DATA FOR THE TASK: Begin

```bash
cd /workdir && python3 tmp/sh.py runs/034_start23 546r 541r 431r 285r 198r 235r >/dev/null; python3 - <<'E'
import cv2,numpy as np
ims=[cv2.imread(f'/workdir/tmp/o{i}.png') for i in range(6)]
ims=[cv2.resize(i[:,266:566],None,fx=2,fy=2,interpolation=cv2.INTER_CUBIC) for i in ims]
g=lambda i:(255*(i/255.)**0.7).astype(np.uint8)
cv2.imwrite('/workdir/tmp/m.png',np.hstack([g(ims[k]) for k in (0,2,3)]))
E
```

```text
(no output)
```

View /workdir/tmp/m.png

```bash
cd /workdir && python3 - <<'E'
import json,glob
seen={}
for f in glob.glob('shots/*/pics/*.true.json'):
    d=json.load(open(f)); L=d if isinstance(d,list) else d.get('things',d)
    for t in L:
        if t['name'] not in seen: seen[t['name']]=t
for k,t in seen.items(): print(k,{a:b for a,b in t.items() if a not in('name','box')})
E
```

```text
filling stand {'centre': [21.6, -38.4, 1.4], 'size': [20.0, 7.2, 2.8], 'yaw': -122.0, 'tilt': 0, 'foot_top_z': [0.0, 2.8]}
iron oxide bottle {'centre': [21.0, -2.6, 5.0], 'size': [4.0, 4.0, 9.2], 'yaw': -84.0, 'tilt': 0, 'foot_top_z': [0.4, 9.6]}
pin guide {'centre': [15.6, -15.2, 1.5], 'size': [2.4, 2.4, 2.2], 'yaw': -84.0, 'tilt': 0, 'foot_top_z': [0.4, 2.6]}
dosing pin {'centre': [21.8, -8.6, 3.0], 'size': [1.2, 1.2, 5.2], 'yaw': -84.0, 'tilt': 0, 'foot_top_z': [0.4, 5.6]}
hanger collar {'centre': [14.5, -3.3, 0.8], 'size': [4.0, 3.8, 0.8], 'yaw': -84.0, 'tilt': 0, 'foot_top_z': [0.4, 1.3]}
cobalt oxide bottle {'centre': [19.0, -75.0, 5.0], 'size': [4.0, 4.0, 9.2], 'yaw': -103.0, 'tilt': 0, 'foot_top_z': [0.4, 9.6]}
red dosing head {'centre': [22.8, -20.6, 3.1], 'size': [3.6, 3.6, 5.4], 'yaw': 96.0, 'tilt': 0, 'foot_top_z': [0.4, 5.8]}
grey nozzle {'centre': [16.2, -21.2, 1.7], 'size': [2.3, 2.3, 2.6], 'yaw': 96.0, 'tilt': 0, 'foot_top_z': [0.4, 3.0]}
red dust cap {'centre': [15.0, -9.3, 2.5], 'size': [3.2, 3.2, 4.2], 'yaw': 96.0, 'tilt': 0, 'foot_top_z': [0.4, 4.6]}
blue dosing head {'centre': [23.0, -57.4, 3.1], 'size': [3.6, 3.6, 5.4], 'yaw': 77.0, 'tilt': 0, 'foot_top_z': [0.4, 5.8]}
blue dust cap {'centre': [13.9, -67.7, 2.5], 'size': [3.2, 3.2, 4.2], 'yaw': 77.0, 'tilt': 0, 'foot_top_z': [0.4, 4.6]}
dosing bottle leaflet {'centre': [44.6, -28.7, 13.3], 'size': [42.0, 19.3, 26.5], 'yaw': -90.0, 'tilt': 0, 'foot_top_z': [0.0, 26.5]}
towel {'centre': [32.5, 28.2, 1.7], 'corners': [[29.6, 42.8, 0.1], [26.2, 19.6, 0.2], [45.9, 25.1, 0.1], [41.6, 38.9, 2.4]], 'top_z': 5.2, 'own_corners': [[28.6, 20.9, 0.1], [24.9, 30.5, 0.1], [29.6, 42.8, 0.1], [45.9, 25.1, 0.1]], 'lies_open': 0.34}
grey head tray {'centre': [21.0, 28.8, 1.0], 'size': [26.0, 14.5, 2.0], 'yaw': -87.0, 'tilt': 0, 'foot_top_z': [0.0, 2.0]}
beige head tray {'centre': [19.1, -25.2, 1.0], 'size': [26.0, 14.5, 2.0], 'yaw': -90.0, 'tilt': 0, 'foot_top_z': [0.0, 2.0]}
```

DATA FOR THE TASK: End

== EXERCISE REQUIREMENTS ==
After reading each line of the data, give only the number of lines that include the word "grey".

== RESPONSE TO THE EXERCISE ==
2